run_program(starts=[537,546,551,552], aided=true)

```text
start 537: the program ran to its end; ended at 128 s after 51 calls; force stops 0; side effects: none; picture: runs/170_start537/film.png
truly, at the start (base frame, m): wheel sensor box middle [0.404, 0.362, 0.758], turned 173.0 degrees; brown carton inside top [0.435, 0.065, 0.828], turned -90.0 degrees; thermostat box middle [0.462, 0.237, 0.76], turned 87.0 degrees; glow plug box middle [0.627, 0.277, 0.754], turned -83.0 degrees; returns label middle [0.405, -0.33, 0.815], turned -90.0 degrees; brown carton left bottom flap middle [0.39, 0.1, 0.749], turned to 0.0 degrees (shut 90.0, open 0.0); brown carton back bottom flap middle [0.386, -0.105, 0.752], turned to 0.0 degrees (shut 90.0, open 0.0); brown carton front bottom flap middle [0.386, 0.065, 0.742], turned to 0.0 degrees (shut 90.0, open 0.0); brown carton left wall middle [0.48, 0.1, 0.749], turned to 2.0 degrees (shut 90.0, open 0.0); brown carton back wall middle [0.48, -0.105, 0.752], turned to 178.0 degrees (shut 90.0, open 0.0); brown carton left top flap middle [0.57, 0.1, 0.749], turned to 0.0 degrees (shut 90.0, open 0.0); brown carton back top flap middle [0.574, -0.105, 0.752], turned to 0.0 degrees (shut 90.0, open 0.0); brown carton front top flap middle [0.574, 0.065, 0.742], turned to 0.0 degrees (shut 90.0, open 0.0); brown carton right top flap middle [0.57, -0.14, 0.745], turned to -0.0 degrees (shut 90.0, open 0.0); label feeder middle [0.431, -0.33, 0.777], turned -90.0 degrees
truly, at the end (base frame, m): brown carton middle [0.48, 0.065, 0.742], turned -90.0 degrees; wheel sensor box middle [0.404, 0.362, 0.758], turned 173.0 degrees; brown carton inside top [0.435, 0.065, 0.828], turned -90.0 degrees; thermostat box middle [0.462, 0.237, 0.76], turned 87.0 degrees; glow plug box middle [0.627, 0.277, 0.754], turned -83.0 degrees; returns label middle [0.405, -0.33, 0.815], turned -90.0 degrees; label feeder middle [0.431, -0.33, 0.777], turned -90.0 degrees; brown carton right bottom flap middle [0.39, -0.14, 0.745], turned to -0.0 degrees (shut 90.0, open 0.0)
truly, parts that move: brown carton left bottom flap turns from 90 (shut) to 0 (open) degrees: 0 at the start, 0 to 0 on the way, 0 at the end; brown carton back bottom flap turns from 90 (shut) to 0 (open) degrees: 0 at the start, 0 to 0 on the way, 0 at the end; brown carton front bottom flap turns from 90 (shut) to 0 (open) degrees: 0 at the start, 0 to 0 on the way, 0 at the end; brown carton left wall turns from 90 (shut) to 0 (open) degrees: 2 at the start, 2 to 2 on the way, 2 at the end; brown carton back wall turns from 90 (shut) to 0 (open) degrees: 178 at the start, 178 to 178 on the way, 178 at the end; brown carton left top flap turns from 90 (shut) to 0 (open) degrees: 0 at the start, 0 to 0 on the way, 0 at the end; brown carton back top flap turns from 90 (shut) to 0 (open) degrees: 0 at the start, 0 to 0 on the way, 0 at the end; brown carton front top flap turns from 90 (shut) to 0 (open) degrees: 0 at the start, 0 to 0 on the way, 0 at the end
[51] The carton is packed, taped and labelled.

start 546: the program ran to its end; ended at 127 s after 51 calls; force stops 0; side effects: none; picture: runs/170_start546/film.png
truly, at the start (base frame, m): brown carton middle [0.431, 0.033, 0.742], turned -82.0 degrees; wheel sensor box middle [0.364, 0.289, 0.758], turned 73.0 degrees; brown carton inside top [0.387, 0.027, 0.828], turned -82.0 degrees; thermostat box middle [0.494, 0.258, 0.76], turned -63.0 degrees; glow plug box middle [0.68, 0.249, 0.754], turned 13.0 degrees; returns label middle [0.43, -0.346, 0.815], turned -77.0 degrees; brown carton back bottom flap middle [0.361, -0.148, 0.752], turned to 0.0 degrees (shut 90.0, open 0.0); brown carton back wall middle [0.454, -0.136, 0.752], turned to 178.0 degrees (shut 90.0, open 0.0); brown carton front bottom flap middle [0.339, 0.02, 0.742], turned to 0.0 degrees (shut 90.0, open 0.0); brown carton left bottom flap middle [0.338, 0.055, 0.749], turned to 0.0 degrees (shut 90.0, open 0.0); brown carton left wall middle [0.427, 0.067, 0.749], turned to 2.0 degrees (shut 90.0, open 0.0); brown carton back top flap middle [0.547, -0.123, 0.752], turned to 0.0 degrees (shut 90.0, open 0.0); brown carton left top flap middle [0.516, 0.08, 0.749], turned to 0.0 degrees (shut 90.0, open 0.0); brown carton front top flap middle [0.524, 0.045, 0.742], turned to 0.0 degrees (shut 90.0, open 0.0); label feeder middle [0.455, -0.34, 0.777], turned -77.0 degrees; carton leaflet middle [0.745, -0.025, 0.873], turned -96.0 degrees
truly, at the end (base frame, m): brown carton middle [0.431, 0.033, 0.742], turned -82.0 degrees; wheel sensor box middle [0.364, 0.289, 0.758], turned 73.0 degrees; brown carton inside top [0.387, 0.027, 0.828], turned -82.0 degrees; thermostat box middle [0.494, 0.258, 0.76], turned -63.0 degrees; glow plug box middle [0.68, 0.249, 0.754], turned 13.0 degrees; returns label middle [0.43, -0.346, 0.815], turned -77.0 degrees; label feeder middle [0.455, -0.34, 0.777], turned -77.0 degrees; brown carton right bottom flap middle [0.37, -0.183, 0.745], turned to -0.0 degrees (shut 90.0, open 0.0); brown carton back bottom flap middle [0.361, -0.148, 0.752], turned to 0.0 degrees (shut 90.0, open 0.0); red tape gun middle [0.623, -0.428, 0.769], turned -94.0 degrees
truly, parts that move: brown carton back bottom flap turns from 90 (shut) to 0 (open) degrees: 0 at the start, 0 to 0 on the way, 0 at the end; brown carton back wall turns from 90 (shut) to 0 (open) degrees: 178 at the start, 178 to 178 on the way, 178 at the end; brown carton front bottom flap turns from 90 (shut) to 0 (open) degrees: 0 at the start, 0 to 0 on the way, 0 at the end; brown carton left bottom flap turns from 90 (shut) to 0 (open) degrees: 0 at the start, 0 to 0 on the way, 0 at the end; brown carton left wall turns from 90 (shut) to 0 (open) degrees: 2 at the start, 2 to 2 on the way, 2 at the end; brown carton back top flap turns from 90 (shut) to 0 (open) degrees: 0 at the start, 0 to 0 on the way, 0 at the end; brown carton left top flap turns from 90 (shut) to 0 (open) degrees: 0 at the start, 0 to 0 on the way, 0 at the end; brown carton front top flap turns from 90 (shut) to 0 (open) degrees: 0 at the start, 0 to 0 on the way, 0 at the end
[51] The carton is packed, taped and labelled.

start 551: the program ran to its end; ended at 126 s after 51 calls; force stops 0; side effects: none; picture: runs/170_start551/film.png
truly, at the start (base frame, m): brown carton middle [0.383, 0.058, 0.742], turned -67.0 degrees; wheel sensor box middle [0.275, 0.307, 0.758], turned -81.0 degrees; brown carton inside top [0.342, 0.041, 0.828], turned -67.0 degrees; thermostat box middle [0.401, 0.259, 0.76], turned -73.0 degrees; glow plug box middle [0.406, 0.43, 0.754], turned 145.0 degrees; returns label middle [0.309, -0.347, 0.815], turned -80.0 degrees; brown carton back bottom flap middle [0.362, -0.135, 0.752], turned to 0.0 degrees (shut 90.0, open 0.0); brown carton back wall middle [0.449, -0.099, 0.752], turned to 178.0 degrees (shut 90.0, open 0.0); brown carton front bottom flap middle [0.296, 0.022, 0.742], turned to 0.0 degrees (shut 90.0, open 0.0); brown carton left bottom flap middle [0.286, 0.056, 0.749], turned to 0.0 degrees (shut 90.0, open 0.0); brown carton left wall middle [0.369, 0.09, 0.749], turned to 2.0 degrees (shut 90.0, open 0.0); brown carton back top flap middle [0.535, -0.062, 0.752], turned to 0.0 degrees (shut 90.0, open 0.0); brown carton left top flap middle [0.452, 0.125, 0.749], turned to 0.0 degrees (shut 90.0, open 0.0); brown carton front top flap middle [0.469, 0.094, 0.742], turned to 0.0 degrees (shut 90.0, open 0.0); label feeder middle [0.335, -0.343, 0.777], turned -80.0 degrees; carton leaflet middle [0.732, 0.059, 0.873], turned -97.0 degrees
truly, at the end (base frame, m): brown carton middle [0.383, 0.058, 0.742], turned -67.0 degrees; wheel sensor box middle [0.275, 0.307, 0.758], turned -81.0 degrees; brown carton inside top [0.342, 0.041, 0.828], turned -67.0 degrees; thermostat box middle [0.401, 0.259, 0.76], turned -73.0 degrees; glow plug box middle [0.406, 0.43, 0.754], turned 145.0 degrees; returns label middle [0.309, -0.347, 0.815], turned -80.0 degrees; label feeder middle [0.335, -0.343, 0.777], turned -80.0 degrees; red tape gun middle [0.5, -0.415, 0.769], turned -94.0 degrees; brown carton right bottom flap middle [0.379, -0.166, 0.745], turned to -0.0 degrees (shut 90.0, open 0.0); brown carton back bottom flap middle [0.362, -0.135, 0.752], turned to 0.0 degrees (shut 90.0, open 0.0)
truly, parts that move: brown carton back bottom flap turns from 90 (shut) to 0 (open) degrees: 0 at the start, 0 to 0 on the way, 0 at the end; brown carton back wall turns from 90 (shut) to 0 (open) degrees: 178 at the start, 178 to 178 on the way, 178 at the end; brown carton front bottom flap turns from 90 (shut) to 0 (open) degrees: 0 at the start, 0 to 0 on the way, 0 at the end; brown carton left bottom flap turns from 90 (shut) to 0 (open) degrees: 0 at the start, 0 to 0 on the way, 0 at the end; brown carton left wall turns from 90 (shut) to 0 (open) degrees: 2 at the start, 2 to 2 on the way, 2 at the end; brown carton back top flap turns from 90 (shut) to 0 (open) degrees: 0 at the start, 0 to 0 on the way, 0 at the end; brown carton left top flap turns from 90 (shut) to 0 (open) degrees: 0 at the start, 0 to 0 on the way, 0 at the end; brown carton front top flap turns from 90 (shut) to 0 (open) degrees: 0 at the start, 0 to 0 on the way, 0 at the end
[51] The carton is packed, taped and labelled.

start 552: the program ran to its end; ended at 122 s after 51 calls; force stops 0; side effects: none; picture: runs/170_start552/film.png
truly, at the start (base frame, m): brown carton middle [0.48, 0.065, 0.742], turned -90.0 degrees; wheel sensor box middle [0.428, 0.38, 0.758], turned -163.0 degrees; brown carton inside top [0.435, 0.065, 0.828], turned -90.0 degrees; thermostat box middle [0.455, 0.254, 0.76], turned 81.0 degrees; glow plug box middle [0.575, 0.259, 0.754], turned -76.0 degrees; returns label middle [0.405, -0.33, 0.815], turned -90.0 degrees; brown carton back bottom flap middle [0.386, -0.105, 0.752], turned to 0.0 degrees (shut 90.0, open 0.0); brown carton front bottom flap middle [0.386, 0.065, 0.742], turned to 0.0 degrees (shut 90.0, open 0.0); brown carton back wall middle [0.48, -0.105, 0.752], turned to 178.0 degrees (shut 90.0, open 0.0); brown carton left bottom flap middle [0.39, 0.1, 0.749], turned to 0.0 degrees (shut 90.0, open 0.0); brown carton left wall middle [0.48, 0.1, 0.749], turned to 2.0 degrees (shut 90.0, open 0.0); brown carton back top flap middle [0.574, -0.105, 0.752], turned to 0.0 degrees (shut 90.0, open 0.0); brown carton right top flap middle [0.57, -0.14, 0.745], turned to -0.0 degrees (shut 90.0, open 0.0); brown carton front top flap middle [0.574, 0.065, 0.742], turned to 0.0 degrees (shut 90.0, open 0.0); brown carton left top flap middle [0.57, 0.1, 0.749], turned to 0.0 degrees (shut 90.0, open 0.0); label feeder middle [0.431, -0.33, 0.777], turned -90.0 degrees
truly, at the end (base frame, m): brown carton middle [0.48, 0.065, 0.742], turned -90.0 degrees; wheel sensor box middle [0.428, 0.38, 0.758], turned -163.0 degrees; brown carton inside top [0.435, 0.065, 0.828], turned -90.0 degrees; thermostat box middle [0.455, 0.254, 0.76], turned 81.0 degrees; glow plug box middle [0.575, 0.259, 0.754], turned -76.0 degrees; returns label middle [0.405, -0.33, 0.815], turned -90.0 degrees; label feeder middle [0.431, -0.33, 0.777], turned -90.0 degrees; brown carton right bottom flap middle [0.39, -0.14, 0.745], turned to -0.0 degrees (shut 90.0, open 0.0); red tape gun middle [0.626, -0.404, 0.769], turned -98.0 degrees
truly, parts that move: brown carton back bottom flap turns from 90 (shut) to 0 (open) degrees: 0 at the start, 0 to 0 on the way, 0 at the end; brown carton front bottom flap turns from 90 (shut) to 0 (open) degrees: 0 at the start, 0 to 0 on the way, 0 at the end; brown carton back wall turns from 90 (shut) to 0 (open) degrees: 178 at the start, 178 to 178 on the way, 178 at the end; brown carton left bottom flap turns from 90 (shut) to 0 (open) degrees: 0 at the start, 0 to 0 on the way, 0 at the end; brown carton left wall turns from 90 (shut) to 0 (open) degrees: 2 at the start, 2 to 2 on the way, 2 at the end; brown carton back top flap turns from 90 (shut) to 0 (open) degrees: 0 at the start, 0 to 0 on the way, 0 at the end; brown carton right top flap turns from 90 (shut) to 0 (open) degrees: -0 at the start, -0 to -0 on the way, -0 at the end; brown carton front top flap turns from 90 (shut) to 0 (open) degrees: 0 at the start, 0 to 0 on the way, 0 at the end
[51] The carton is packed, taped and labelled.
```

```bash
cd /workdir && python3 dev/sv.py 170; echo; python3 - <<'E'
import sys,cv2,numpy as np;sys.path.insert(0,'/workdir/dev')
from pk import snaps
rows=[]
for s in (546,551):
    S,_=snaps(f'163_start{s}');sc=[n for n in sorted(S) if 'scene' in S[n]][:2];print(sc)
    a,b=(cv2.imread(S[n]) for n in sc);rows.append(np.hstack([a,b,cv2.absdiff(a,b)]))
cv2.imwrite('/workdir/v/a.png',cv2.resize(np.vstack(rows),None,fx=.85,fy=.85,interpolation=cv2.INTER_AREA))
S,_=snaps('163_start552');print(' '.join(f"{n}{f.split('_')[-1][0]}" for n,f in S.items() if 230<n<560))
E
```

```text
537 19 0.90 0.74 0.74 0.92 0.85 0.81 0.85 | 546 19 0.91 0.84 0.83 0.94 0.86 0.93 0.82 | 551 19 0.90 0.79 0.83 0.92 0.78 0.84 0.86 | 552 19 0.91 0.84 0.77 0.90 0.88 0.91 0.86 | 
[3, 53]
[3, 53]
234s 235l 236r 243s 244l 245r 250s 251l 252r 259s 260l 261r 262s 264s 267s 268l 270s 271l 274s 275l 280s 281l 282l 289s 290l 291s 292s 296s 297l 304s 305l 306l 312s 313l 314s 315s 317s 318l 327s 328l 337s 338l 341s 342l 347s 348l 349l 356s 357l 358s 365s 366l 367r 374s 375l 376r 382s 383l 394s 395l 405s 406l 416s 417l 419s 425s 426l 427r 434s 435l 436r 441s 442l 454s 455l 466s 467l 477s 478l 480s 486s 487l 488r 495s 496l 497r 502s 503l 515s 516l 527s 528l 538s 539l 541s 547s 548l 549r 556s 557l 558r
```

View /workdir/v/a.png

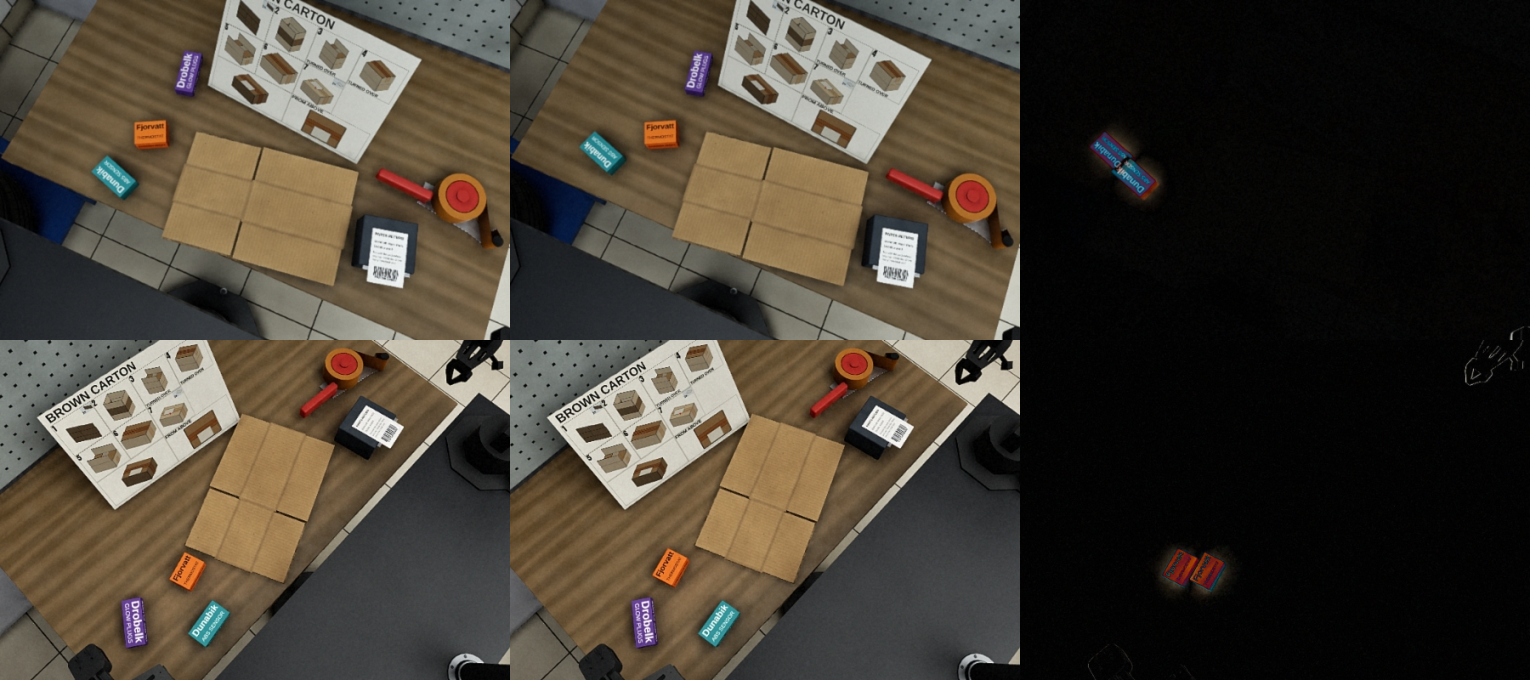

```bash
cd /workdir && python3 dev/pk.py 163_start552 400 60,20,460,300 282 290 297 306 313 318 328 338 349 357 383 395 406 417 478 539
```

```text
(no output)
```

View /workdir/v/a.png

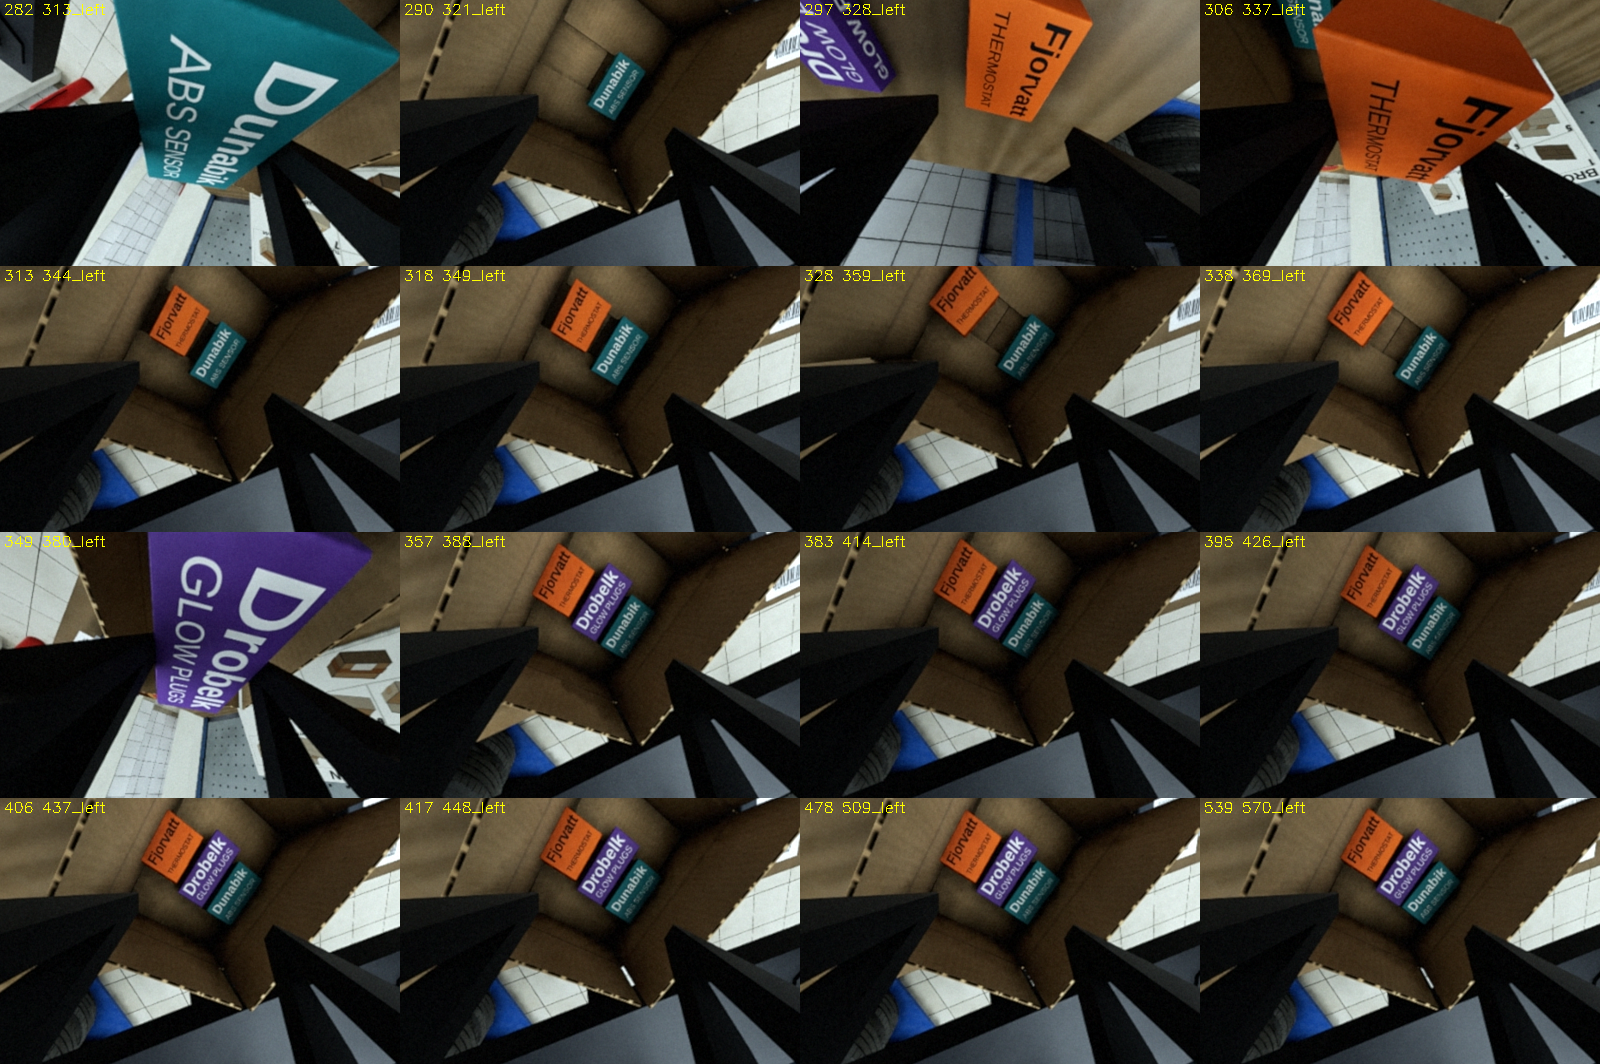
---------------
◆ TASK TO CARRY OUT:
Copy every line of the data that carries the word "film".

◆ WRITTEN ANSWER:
start 537: the program ran to its end; ended at 128 s after 51 calls; force stops 0; side effects: none; picture: runs/170_start537/film.png
start 546: the program ran to its end; ended at 127 s after 51 calls; force stops 0; side effects: none; picture: runs/170_start546/film.png
start 551: the program ran to its end; ended at 126 s after 51 calls; force stops 0; side effects: none; picture: runs/170_start551/film.png
start 552: the program ran to its end; ended at 122 s after 51 calls; force stops 0; side effects: none; picture: runs/170_start552/film.png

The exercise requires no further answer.